MSACL 2024 Abstract

INTRODUCTION: Fentanyl presents a growing problem in today’s illicit drug market, where it has been identified laced into several recreational drugs. Appearance of fentanyl analogs has also raised concerns over their wide range of potency (some as might as 100X that of fentanyl). However, the similarity in their molecular structure creates ambiguity in field deployable and rapid clinical screening methods. Herein we present an ion mobility-tandem mass spectrometry (IM-MS/MS) workflow developed to differentiate between more than a dozen fentanyl analogs, many of which are isomers. We have applied this workflow to the analysis of spiked urine samples to demonstrate the separation and quantification capabilities. Lastly, we have applied these methods to other new psychoactive substances (NPS) including xylazine and synthetic cannabinoid metabolite isomers.

OBJECTIVES: The primary objective of this study was to develop an LC-IM-MS/MS method for identification of isomeric fentanyl analogs, xylazine, and synthetic cannabinoids and their metabolites in human urine.

METHODS: A targeted LC-IM-MS/MS method was developed for quantitation of 17 fentanyl analogs/metabolites. Both traditional drift tube IMS (Agilent 6560 IM-QTOF) and more recently developed structures for lossless ion manipulations (MOBILion Systems MOBIE SLIM) methods were used to optimize resolution and sensitivity. Spiked urine samples were prepared using solid phase extraction (SPE) prior to LC-IM-MS/MS analysis. Targeted quantification using Skyline was based on retention time, collision cross section (CCS), and MS/MS transition(s) from known standards. A further group of nine synthetic cannabinoid metabolites and several xylazine metabolites were also quantified.

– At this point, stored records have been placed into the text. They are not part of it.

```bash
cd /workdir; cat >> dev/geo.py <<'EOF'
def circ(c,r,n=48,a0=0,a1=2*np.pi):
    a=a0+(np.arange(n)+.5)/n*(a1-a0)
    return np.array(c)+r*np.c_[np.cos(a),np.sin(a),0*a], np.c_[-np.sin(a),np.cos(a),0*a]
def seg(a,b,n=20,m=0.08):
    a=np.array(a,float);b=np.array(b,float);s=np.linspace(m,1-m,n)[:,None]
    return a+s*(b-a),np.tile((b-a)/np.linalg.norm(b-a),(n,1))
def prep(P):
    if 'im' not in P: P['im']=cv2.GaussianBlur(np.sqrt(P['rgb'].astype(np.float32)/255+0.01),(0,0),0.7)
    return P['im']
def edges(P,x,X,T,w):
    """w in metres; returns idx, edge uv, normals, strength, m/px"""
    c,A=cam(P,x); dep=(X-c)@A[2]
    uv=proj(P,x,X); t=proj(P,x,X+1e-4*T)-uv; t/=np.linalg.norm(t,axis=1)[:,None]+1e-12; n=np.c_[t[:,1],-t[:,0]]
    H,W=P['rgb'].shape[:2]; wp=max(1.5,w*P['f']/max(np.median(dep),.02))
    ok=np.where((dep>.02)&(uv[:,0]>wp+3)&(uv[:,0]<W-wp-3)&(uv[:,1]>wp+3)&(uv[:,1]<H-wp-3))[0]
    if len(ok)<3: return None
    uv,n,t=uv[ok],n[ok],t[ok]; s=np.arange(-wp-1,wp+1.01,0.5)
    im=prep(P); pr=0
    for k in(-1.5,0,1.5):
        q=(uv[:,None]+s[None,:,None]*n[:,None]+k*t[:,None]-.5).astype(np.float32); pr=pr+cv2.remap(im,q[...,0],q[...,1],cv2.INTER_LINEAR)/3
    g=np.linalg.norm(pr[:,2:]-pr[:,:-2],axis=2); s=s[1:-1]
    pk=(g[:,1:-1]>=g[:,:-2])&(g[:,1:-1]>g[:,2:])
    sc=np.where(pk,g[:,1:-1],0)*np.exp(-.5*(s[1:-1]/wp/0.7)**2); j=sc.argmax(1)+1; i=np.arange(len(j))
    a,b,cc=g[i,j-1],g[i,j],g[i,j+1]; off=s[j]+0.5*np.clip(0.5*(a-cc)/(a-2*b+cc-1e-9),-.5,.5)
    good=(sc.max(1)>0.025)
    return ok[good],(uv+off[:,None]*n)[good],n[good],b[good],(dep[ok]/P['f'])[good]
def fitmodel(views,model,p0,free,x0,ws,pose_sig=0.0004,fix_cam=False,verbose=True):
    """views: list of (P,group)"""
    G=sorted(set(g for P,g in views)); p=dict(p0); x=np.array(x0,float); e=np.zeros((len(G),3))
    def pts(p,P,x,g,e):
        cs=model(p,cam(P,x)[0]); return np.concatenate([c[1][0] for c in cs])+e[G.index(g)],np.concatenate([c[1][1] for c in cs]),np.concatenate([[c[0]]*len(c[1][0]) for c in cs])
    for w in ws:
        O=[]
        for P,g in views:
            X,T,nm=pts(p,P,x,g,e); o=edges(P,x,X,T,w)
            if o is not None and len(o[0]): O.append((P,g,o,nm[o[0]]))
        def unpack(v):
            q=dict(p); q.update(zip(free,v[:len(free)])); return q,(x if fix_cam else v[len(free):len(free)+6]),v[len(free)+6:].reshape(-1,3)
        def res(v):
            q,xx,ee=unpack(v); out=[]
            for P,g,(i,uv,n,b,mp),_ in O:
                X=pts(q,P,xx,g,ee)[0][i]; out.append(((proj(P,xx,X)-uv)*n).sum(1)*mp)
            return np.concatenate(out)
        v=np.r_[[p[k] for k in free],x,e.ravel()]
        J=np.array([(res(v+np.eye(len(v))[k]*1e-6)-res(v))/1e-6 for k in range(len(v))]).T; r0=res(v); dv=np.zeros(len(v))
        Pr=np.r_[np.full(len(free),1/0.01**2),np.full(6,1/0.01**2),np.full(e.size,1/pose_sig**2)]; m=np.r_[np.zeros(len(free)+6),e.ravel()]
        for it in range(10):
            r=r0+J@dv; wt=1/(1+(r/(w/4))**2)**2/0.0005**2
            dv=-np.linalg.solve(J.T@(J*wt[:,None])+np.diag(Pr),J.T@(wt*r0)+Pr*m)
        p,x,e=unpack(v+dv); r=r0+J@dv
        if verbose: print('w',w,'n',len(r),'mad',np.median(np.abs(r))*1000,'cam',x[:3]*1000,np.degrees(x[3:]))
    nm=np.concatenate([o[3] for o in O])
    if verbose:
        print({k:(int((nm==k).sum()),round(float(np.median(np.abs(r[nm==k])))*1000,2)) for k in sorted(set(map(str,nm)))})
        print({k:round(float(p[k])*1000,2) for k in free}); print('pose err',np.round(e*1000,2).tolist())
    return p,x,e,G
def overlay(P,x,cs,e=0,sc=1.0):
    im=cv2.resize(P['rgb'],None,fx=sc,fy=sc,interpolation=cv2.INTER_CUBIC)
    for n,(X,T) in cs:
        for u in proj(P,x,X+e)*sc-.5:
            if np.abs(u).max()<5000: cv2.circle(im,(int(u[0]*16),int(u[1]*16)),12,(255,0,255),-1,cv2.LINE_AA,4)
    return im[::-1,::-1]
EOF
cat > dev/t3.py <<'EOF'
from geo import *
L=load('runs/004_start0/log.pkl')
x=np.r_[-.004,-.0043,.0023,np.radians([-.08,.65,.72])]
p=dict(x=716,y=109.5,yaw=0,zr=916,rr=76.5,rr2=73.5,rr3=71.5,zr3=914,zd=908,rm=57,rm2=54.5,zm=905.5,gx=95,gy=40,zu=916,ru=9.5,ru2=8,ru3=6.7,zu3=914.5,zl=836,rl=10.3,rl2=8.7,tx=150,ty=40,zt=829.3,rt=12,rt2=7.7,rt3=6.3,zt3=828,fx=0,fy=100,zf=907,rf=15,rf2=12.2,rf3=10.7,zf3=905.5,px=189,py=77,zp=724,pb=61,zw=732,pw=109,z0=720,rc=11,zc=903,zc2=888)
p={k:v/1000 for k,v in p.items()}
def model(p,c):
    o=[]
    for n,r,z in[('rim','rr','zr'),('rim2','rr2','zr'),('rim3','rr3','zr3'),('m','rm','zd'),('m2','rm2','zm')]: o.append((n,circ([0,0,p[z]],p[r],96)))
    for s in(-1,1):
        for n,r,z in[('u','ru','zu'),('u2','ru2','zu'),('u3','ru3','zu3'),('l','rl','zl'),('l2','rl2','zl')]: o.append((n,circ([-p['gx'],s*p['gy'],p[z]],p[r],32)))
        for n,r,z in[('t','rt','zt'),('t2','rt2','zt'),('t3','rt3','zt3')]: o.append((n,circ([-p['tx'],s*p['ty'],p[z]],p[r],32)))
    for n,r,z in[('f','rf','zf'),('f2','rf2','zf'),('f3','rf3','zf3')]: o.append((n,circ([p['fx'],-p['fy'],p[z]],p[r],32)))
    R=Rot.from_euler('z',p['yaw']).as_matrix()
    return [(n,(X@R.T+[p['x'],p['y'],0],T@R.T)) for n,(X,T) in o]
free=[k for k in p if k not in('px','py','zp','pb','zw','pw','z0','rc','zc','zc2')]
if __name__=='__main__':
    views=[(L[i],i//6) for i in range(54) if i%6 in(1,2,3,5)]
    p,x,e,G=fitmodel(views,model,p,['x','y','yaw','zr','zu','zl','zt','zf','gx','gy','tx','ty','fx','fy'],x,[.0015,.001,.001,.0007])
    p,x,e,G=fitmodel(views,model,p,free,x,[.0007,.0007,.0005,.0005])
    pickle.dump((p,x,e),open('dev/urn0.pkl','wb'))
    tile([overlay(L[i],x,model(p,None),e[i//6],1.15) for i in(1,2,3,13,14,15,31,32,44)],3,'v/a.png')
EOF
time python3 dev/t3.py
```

RESULTS: IM-based separations were achieved for five classes of fentanyl analog isomers, across a total of 17 compounds. Mobility-aligned MS/MS analysis also revealed unique fragments that could be correlated with differences in CCS. Various experimental parameters including sample preparation and instrument conditions were optimized for resolution and sensitivity. Protonated fentanyl analogs presented unique CCS over a range from 172.7-194.9 Å2, and the improved resolving power achieved using high-resolution demultiplexing and/or SLIM’s 13-meter pathlength provided sufficient separation of these compounds. Limits of detection for fentanyl were in the low pg/mL range, which far exceeds the typical 1 ng/mL reporting cutoff of most clinical assays. Furthermore, differentiation of various metabolites (e.g., norfentanyl) also yielded important information that could be representative of other unique analogs.

CONCLUSION: As more fentanyl analogs and other new psychoactive substances (NPS) appear in the recreational drug community, often leading to health emergencies, there is a tremendous need for developing rapid, high-resolution methods that can unambiguously identify these different substances to assess risk and inform treatment. IM-MS/MS methods present a powerful opportunity for providing comprehensive characterization of this complex molecular class. Our developed methods are a promising first step towards the routine implementation of ion mobility in the clinical lab.